Roses Named After Public Figures
Rose names alone are a fascinating field for investigation and speculation.
What a parade we would have if all the people could be assembled for whom roses have been named! Probably every profession and trade, every art and nationality would be represented.
Public figures from every land would pass before us — Francis Scott Key and General MacArthur, Amelia Earhart, Marechal Foch, Miss Edith Cavell, and Governor Alfred E. Smith. Can’t you see them?
Here come the glamor girls of the stage: Ellen Terry with Grade Fields, Sarah Bernhardt with Shirley Temple, Lily Pons and Dinah Shore, Rose Bampton, Greer Garson, and Rosalind Russell.
The writing profession could be led by Leonard Barron, Editor McFarland, Richardson Wright, and Pearl S. Buck. And the titled heads! They would range through countesses, dukes, earls, princesses, queens, and kings of every continent.

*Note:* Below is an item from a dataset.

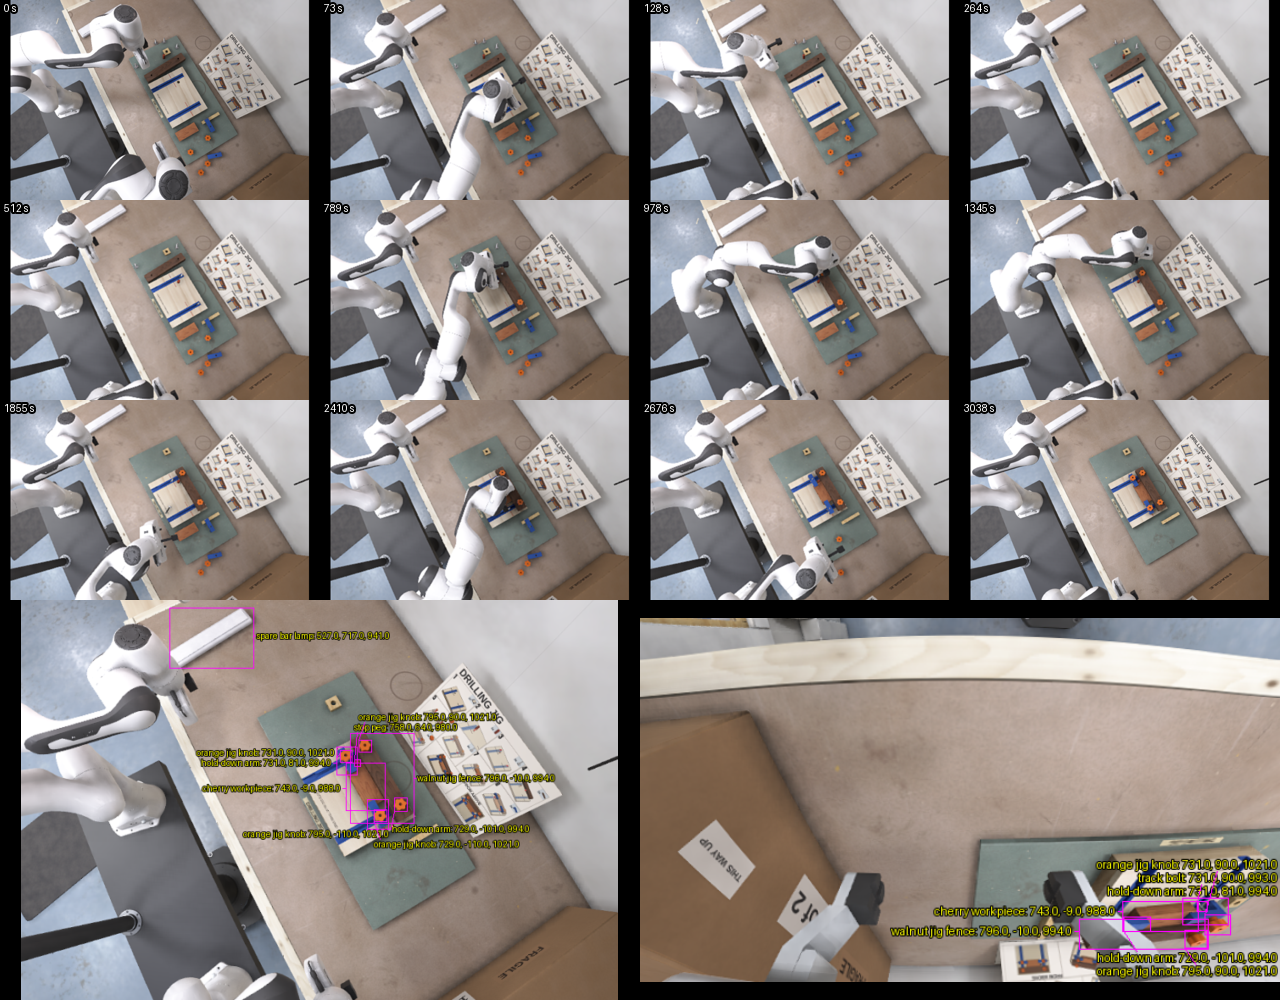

But perhaps most charming of all would be the debutantes of the rose growers’ own families, the bright-eyed daughters who have carried their proud fathers’ names from one generation of rose lovers to the next are the following:
- Alida
- Bess
- Mary Lovett
- Anne
- Karen
- Kirsten Poulsen
- Auguste
- Cathrine
- Minna Kordes
- Margaret McGredy
- Marie Guillot
- Angele Peraet
- Joanna Hill
- Betty Prior
- Dagmar Spath
- Charlotte Armstrong
- Dorothy Perkins
- Ema Grootendorst
- Lucy Nicholas
- Chaperoned by Maman Cochet and Mutter Brada
Whose Ami Was Quinard
But who were the many, many others whose names have been given to roses? Who was D. Maria do Carmo de Fragoso Carmona? Who, for that matter, was Betty Uprichard? Whose Ami was Quinard?
Maid Marion and Queen Mab should strike up a friendship, but Annie Laurie might not take so well to Long John Silver.
Rose names aside, one can enjoy a field day in continent-hopping by skimming over a list of plant names!
Bombay sumbul, Mecca myrrh tree, Siam gamboge tree, Burma toon, and Sierra Leone copal tree set the tom-toms and temple bells ringing in one’s ears. Almost every state 1ms lent its name to some species of plant.
To imagine the circumstances under which each species was discovered and classified and the uses to which it has since been put would be a task indeed.
A Witch’s Bouquet
Is there a dark corner of your soul that shows itself only in the dead of a dreary night? Then perhaps in your garden of memories, you will want to plant some black henbane, Java devil pepper, and Gargan death carrot, bordered by bushman’s poison and bitter nightshade.
They should make a nice witches’ bouquet.
And for comedy relief, you might point out your guinea peach fathead tree, your cablin’ patchouli, your wooly bucket bumelia, your gumbo limbo, your fish fuddle tree, or your risky tread softly.
“What’s in a name?” There’s a great deal in a plant name — romance and history, adventure and imagination. The name itself is part of our priceless heritage in the world of plants.